Through the continually expanding landscape of sensors and cognitive computing, manufacturers will be able to better understand the vehicle's issues, develop technology and recommend solutions, often times, without the driver bringing the vehicle in for servicing.

The personal car will continue to be a primary mode of transportation, as its convenience remains very attractive to consumers. However there is a shift underway in what it means to own a vehicle.

Of those surveyed, 42 percent would consider alternative ownership modes such as subscription pricing, while another 24 percent of respondents were very interested in fractional ownership of vehicles.

Thirty-nine percent of consumers would consider a car -sharing model and 36 percent surveyed would choose the on-demand ride sharing option.

Options for car sharing, on-demand ride sharing and peer-to-peer rental not only give consumers the convenience of using a car without owning, but also gives car owners the opportunity to receive a return on investment on their underutilized auto.

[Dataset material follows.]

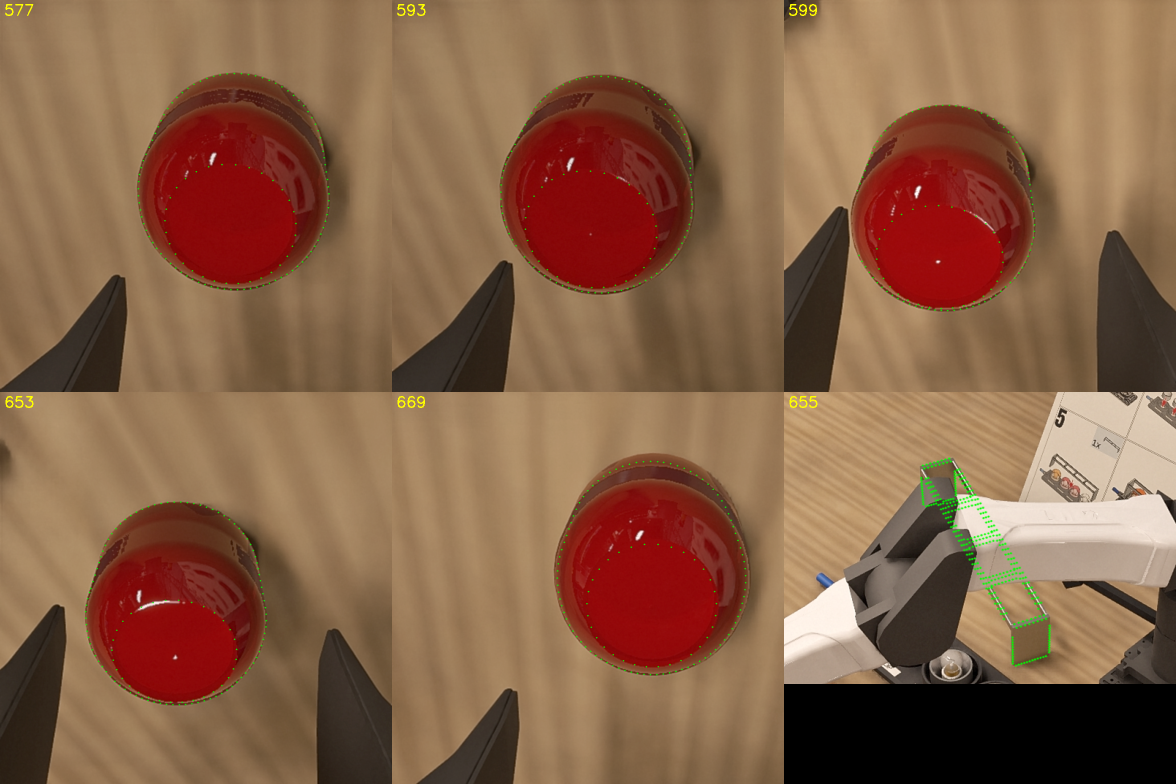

To compensate for consumer shifts in vehicle usage, automakers will need to develop new ownership models that meet consumer expectations and create alternative revenue-streams.

While globally 67 percent surveyed agreed that it is still important to buy a vehicle in person from a dealership, original equipment manufactures (OEMs) and online brokers are empowering consumers to make smarter purchasing decisions.

Forty-six percent of consumers said they would be very interested in purchasing online from an OEM and 38 percent would purchase online from third-party broker, if offered.

To remain a trusted source in the retail chain, the study recommends automakers transform the buying experience with analytics and social media analysis to create more highly personalized interactions with potential customers.